The Roundout Elementary School is surround by industrial parks and office buildings. These businesses are among those generating hefty sums of property tax revenue for the school. (Photo by Jon Lowenstein)

On Bradley Road in north suburban Lake Forest, cars and trucks rumble off of Interstate 94 and into one of the five industrial parks and large office buildings that stand on all four sides of the Rondout Elementary School.

Less than a quarter mile south, more than 50 businesses hum with activity along a mile-long asphalt road snaking through the Bradley Business Park.

A nearby enclave features 3,000-square-foot houses with English basements, granite counter tops and price tags above $700,000.

It’s a different story at Medgar Evers Elementary School in south suburban Ford Heights, nearly 70 miles southeast of Rondout.

Surrounding Evers are subsidized homes, vacant lots, single-family homes and the remains of a burned-out building, where charred beams sit like pick-up-sticks atop darkened bricks. Several streets away, there’s a purple sign with green letters that heralds the construction of two-bedroom townhouses starting at $137,500.

Once described as “the poorest suburb in America,” Ford Heights has about 10 businesses, all of which are located on U.S. Route 30, about a mile away from Evers. The strip includes a liquor store, grocery, fast food restaurant, currency exchange, beauty supply, and a used car lot where some vehicles sit with deflated tires, mangled hoods and dented bodies.

In 2004-2005, propelled primarily by property tax revenue from businesses, local sources in Rondout School District 72 generated $26,356 per pupil—the highest rate in the state. Local sources in Ford Heights School District 169, which includes Evers and one other school, generated $5,548 per pupil even though the district’s property tax rate is more than five times higher than the Rondout district’s.

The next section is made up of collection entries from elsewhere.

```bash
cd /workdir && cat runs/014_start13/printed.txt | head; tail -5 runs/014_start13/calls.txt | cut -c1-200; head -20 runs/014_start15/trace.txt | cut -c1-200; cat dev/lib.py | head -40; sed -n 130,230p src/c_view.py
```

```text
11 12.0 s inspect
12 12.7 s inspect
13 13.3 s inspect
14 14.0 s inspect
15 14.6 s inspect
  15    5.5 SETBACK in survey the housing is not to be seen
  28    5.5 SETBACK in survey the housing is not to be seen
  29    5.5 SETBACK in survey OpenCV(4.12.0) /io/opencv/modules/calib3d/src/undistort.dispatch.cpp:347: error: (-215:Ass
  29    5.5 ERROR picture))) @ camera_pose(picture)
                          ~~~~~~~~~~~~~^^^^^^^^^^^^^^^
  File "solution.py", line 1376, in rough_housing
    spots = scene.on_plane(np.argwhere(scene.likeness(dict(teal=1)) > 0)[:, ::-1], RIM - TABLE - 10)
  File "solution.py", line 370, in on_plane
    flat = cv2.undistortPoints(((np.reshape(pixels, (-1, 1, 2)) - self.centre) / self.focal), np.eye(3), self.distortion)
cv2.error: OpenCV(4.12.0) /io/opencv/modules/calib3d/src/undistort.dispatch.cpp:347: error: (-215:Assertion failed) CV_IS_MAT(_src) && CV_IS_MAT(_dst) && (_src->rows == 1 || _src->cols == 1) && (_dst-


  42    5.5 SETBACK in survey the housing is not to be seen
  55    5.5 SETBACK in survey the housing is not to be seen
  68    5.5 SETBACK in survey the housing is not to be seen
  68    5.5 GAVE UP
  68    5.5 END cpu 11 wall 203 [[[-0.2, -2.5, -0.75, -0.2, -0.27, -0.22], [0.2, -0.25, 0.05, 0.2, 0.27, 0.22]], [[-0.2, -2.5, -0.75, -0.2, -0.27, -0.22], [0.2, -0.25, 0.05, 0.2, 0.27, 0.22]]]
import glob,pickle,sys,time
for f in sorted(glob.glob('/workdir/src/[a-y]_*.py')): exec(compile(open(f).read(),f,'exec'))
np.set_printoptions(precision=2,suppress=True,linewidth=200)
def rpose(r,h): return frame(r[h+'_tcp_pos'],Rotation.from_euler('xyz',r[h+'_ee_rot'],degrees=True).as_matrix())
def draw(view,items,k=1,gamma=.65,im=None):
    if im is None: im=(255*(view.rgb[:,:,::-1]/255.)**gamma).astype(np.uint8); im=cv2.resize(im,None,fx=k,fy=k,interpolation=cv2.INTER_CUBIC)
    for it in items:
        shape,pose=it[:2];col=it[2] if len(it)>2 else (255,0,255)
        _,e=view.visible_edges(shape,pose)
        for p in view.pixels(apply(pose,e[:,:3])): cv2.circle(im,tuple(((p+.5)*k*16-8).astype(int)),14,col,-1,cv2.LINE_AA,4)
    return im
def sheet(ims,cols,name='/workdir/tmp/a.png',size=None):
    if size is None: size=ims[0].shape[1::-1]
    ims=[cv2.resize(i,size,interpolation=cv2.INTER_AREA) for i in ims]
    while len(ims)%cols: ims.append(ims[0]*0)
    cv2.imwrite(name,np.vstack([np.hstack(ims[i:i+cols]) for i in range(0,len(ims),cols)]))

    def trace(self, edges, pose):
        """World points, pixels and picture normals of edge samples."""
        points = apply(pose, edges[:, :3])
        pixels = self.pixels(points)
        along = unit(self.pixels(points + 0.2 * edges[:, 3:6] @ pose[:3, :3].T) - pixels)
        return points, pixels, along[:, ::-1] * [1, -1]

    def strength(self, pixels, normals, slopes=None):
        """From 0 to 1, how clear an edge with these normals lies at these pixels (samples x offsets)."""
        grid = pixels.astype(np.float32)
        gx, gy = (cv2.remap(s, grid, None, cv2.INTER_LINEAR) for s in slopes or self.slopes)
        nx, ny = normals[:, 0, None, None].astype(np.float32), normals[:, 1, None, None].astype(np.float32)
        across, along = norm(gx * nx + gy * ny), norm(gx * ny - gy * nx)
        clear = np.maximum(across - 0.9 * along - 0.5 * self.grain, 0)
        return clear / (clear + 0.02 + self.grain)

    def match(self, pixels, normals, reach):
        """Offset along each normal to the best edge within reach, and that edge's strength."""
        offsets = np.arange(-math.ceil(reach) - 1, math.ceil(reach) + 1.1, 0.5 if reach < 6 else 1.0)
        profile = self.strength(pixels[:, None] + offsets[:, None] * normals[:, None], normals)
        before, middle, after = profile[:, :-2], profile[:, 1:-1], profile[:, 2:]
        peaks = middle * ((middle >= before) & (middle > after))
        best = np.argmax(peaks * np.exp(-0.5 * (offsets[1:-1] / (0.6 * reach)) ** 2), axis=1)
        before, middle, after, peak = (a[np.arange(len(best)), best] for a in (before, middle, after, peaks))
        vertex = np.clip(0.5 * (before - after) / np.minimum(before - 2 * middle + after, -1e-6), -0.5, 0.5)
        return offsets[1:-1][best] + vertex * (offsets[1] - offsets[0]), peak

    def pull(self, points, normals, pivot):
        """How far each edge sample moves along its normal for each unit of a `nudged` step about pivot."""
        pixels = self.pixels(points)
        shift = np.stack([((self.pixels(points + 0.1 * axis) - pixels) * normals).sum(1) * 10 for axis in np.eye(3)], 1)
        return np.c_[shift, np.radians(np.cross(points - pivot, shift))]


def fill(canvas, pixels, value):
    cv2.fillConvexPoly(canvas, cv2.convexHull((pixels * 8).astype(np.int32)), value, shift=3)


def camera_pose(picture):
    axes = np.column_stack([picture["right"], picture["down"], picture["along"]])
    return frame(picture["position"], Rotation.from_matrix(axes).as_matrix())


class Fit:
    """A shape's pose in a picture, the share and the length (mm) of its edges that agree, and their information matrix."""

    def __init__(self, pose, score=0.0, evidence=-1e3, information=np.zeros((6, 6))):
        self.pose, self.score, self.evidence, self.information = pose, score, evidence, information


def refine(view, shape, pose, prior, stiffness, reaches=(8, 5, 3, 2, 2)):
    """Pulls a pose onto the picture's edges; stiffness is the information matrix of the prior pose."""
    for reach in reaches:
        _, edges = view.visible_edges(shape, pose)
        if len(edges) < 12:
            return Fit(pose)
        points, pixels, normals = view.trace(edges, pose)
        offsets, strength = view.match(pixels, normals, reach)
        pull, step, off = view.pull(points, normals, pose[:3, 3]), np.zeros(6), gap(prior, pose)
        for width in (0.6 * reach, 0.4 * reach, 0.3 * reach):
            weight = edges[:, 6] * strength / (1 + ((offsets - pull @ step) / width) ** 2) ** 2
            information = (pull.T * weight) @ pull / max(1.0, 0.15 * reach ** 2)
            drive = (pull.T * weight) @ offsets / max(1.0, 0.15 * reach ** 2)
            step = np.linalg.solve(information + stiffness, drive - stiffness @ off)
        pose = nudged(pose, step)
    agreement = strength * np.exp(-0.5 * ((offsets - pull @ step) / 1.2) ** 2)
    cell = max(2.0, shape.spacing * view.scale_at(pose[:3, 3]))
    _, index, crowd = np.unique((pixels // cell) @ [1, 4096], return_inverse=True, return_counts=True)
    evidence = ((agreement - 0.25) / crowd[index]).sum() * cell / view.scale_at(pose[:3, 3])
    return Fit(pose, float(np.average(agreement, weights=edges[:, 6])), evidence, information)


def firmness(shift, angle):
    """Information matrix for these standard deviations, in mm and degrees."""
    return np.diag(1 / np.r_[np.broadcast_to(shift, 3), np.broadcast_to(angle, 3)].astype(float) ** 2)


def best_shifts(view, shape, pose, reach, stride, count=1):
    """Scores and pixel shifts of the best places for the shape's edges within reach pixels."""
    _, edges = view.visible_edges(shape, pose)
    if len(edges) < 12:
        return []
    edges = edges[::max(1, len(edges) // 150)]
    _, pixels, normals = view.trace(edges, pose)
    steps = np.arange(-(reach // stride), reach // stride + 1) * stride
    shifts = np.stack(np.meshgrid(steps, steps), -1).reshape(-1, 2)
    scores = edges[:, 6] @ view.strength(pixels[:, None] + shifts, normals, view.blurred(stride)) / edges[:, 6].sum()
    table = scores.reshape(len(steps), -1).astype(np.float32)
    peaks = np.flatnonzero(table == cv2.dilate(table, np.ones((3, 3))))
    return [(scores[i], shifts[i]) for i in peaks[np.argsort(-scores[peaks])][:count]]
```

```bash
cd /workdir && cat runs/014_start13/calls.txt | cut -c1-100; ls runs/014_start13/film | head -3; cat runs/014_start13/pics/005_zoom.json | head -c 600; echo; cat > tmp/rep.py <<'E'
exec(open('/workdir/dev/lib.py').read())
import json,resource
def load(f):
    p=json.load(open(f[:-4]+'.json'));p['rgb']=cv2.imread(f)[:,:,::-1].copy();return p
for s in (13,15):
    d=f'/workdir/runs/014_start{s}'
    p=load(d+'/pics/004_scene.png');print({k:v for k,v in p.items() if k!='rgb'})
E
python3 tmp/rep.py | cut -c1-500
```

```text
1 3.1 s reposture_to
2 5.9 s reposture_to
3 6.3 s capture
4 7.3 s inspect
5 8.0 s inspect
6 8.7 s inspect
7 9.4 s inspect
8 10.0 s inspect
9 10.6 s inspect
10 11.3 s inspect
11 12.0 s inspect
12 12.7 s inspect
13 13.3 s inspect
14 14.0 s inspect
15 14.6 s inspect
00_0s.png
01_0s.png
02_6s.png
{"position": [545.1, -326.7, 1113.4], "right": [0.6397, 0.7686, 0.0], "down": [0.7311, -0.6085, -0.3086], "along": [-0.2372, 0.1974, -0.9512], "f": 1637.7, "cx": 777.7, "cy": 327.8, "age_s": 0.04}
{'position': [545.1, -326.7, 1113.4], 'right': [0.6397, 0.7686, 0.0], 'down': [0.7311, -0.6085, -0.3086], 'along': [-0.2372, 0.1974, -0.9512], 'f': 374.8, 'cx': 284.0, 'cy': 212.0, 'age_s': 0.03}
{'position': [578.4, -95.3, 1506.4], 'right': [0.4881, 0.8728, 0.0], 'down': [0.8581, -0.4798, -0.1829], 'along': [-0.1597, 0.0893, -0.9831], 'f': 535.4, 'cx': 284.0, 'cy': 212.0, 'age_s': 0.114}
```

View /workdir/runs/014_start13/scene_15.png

These per-pupil figures reflect the total dollars these districts received from local sources and not the amount these districts spent per pupil for regular operating expenses.

Since the latest statewide figures show that local property taxes account for 57 percent of all public education revenue, the gaping differences—between local property tax rates and the money these taxes generate—lie at the heart of what many contend is one of the nation’s most inequitable school funding systems.

Districts rich in residential, commercial or industrial properties, like the Rondout district, generate large sums of local revenue to produce well-funded schools. And, coupled with low property tax rates, these communities continue to attract development that keeps their economies—and their schools—vibrant.

The prospects are dimmer for poorer districts like Ford Heights and others in downstate farming communities that assess high property tax rates in an effort to generate money for area schools. The higher tax rates fail to eliminate the funding gaps, and they also decrease the likelihood that businesses and other developments will locate there.

Some say it’s a never-ending cycle where the rich stay rich and the poor remain poor.

“There’s no way out of this box,” said Scott Goldstein, vice president of policy and planning at the Metropolitan Planning Council, a nonprofit that examines development issues in the Chicago region.

“[Poorer] areas end up trying to squeeze blood out of a turnip,” said Bindu Batchu, campaign manager for A+ Illinois, a coalition of groups working to boost school funding and improve the quality of education in the state. “This makes it hard for communities to attract business and jobs. All things being equal, [businesses] will want to go in communities that have lower property taxes and [good] municipal services, including schools.”

During the 10 school years from 1995-1996 through 2004-2005, the state of Illinois provided $47.9 billion, or nearly 30 percent, of the $162.2 billion spent on public schools, according to the Illinois State Board of Education data. The federal government provided another $11.7 billion, or 7 percent. But the greatest share came from local sources—about $102.6 billion, or 63 percent of the combined total.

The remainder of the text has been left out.